Fundamental limits of learning in sequence multi-index models and deep attention networks: High-dimensional asymptotics and sharp thresholds

TL;DR

This paper analyzes the fundamental limits of learning deep attention networks by mapping them to sequence multi-index models, deriving sharp asymptotic performance thresholds, and revealing how layers are learned sequentially in high dimensions.

Contribution

It introduces a novel mapping of deep attention networks to sequence multi-index models and provides sharp asymptotic performance thresholds in high-dimensional settings.

Findings

Sharp thresholds for sample complexity in high dimensions

Sequential layer learning dynamics uncovered

Asymptotic optimal performance characterized

Abstract

In this manuscript, we study the learning of deep attention neural networks, defined as the composition of multiple self-attention layers, with tied and low-rank weights.
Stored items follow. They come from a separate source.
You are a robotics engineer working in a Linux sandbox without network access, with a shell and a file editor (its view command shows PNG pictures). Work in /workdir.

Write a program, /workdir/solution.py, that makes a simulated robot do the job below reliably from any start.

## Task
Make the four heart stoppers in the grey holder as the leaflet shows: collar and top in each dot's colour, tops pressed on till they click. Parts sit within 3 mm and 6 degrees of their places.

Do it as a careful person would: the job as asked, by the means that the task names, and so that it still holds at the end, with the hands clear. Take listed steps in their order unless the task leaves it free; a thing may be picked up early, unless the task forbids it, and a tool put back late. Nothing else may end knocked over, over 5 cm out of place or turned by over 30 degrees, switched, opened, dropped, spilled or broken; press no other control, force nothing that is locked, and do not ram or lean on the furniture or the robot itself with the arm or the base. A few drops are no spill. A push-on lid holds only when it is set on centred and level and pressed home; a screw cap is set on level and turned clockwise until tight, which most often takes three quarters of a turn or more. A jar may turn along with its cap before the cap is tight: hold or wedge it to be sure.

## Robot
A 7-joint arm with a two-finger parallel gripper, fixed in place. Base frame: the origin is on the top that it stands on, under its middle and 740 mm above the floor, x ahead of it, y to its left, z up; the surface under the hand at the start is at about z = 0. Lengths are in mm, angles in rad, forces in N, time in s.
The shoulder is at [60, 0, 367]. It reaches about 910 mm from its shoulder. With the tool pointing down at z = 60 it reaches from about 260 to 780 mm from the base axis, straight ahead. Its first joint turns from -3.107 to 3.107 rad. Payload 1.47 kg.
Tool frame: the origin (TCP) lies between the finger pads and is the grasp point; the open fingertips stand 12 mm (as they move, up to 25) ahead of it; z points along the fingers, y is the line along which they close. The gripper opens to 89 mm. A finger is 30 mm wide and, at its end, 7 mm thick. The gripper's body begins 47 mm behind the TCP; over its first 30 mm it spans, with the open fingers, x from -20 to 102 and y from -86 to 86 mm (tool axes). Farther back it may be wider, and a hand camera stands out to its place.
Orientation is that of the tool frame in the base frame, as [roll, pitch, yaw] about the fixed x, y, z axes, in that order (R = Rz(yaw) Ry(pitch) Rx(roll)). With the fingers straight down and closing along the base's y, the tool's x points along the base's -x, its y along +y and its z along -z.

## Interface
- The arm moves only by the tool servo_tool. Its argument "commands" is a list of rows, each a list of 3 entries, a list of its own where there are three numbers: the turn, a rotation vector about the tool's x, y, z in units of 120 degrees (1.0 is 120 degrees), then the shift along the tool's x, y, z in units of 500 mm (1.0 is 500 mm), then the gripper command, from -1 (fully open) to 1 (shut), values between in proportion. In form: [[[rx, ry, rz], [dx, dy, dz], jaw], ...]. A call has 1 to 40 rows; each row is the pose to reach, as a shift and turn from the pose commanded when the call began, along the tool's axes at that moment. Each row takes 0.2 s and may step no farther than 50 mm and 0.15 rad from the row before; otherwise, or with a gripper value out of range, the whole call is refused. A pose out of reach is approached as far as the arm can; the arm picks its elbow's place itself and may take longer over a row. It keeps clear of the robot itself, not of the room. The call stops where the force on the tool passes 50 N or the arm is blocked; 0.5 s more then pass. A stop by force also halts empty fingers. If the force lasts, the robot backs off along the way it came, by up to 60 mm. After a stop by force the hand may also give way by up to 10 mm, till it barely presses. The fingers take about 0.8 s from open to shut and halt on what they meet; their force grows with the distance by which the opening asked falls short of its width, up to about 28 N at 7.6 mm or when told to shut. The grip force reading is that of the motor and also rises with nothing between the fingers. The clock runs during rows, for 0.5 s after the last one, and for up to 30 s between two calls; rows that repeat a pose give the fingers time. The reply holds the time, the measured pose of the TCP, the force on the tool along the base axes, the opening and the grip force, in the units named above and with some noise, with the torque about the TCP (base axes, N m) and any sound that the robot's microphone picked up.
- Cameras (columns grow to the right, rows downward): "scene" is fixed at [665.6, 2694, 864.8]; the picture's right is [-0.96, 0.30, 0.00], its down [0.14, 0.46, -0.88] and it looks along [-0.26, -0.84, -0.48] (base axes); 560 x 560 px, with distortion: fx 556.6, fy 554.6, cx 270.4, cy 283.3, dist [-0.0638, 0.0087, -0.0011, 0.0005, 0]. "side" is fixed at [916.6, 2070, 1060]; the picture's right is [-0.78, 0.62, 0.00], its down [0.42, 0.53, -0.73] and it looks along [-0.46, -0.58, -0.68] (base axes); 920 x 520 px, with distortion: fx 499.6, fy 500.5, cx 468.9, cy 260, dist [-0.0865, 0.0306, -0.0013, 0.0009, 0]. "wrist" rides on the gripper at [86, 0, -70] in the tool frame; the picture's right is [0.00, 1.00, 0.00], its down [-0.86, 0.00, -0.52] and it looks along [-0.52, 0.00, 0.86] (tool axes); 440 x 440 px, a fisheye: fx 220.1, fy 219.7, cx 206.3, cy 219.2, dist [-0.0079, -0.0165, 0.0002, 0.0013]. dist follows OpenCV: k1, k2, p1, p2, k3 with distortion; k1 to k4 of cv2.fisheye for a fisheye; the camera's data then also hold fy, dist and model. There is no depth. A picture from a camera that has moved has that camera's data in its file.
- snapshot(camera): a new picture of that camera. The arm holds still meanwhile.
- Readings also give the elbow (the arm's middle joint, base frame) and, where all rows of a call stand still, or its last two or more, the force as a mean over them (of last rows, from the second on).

We first establish a mapping of such models to sequence multi-index models, a generalization of the widely studied multi-index model to sequential covariates, for which we establish a number of general results. In the context of Bayesian-optimal learning, in the limit of large dimension $D$ and commensurably large number of samples $N$, we derive a sharp asymptotic characterization of the optimal performance as well as the performance of the best-known polynomial-time algorithm for this setting --namely approximate message-passing--, and characterize sharp thresholds on the minimal sample complexity required for better-than-random prediction performance. Our analysis uncovers, in particular, how the different layers are learned sequentially. Finally, we discuss how this sequential learning can also be observed in a realistic setup.